A la poupe est un ermite dont la barbe blanche descend le long de la poitrine. Il invite le paladin à monter dans la barque : « — Mon fils — lui crie-t-il de loin — si tu n’as pas ta propre vie en haine, si tu ne désires pas que la mort t’atteigne, qu’il te plaise de venir sur l’autre rive, car celle-ci te mène droit à la mort.
« Tu n’iras pas plus de six milles en avant, sans trouver la demeure sanglante où se tient un horrible géant, dont la taille dépasse de huit pieds celle d’un homme. Aucun chevalier, aucun voyageur ne peut espérer s’échapper vivant de ses mains. Le cruel égorge les uns, écorche les autres, déchire la plupart, et parfois les mange tout vifs.
« Il contente ainsi son plaisir cruel au moyen d’un filet admirablement fait et qu’il possède. Il le tend non loin de son antre, et le couche dans la poussière de telle façon que celui qui ne le sait pas d’avance ne peut soupçonner sa présence, tant les mailles en sont fines, et tant il est bien caché. Le géant pousse alors de tels cris contre les voyageurs, qu’il les chasse tout épouvantés dans le filet.
« Et avec un gros rire, il les traîne, ainsi enveloppés, dans sa demeure. Il s’inquiète peu que sa prise soit un chevalier ou une damoiselle, qu’elle soit de grande ou de petite valeur. Une fois qu’il a mangé la chair, sucé la cervelle et le sang, il jette les os dans le désert, et avec les peaux humaines il fait un horrible ornement à l’intérieur de son palais.
« Prends cette autre voie ; prends-la, mon fils ; elle te conduira sur un rivage tout à fait sûr. — » « — Je te rends grâce de ton conseil, mon père — répondit le chevalier sans manifester la moindre peur, — mais l’honneur me fait mépriser le danger, l’honneur dont j’ai beaucoup plus souci que de la vie. Tu m’engages en vain par tes paroles à passer sur l’autre bord ; je vais au contraire droit à la recherche de la caverne.

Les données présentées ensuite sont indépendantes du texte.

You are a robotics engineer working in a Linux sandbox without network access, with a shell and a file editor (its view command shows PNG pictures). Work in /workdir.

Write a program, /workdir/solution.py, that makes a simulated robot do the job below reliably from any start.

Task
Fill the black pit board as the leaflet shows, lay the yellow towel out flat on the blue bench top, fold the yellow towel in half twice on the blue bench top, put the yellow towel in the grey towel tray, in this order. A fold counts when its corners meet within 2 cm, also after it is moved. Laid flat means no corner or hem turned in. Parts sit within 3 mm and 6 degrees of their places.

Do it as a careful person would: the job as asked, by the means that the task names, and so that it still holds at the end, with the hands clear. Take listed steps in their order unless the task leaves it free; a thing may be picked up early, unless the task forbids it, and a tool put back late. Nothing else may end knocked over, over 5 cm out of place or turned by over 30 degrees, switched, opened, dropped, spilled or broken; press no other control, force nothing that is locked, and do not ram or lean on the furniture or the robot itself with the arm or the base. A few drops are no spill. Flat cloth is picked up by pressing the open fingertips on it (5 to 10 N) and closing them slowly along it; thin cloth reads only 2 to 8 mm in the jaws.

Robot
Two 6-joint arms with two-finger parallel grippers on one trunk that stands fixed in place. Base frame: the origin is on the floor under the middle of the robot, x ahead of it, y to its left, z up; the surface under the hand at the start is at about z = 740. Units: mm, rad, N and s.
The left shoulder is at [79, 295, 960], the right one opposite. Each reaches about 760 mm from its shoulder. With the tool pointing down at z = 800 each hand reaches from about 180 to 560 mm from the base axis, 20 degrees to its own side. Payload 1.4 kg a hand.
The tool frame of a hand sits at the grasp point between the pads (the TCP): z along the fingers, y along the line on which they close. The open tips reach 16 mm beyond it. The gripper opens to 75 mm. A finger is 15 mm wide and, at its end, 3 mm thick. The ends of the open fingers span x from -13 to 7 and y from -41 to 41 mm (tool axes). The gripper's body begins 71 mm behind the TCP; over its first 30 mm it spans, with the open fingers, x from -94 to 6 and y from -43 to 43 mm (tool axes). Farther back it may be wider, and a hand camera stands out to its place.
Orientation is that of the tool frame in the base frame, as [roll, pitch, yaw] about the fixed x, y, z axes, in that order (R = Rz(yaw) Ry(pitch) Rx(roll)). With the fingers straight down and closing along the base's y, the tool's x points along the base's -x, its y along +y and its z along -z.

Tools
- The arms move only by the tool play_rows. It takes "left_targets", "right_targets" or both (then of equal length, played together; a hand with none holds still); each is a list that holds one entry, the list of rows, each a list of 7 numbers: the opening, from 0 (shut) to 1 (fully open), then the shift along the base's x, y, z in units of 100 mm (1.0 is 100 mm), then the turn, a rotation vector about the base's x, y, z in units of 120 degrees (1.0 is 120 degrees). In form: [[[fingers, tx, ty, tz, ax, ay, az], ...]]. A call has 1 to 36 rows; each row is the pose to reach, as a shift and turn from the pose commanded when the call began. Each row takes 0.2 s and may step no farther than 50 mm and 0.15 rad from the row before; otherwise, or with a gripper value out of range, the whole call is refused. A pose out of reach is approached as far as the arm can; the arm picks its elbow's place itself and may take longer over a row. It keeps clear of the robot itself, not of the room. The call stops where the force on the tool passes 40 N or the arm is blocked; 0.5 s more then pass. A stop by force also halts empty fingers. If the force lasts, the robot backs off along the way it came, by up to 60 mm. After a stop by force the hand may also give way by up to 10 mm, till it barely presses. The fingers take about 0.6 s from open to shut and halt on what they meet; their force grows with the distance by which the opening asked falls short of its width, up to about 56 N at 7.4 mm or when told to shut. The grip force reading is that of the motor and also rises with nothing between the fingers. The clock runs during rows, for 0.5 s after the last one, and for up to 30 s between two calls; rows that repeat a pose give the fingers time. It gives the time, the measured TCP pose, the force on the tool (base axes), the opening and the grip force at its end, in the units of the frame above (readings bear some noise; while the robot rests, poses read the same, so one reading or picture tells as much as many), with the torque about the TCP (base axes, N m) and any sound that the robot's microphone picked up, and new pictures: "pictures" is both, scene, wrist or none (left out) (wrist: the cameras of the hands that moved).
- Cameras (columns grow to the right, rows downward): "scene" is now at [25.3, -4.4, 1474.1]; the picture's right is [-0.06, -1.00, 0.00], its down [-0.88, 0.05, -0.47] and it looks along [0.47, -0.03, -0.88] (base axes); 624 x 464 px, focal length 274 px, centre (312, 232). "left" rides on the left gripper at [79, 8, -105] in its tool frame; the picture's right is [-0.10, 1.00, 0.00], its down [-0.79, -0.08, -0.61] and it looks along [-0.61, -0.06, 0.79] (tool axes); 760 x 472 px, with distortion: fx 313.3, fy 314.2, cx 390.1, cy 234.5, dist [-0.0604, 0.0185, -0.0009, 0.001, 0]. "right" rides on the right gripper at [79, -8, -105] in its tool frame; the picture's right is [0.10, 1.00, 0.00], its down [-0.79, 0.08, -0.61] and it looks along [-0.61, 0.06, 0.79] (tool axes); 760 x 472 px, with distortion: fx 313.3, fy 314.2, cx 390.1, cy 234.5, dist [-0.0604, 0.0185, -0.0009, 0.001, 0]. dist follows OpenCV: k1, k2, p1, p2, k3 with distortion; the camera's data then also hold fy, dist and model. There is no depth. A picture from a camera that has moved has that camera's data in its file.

« En fuyant, je puis me sauver au prix du déshonneur ; mais j’ai un tel moyen de salut plus en horreur que la mort. Si je vais en avant, le pire qui puisse m’arriver c’est de succomber comme beaucoup d’autres. Mais si Dieu daigne diriger mes armes de façon que je tue le monstre et que je sorte vivant du combat, j’aurai rendu la voie sûre à des milliers de personnes ; ainsi l’utilité de l’entreprise l’emporte sur le danger à courir,
« Puisque je risque la mort d’un seul pour le salut d’une infinité de gens. — » « — Va-t’en en paix, mon fils — répondit le vieillard. — Que Dieu envoie, du haut des demeures suprêmes, l’archange Michel pour protéger ta vie. — » Puis l’humble ermite l’ayant béni, Astolphe poursuivit sa route le long du Nil, espérant plus dans le son de son cor que dans son épée.
Entre le fleuve profond et un marais, est tracé sur la rive sablonneuse un petit sentier qui aboutit à la demeure solitaire du géant inhumain et féroce. Tout autour sont accrochés les têtes et les membres dénudés des infortunés qui y sont venus. De chaque fenêtre, de chaque ouverture pendent quelques-uns de ces lugubres trophées.
Comme dans les villas alpestres, ou dans les châteaux, le chasseur, en souvenir des grands périls qu’il a courus, a coutume de clouer aux portes les peaux hérissées, les pattes formidables et les énormes têtes des ours, ainsi le féroce géant faisait parade des dépouilles de celles de ses victimes qui lui avaient résisté avec le plus de courage. Les ossements d’une infinité d’autres sont épars sur le sol, et les fossés sont remplis de sang humain.
Caligorant se tient sur la porte, — c’est ainsi qu’est nommé le monstre impitoyable qui orne de cadavres le seuil de sa demeure, comme d’autres décorent le leur avec des draperies d’or et de pourpre. — A peine s’il peut retenir sa joie dès qu’il aperçoit le duc de loin, car il y avait deux mois passés, et le troisième s’avançait, qu’aucun chevalier n’était venu par ce chemin.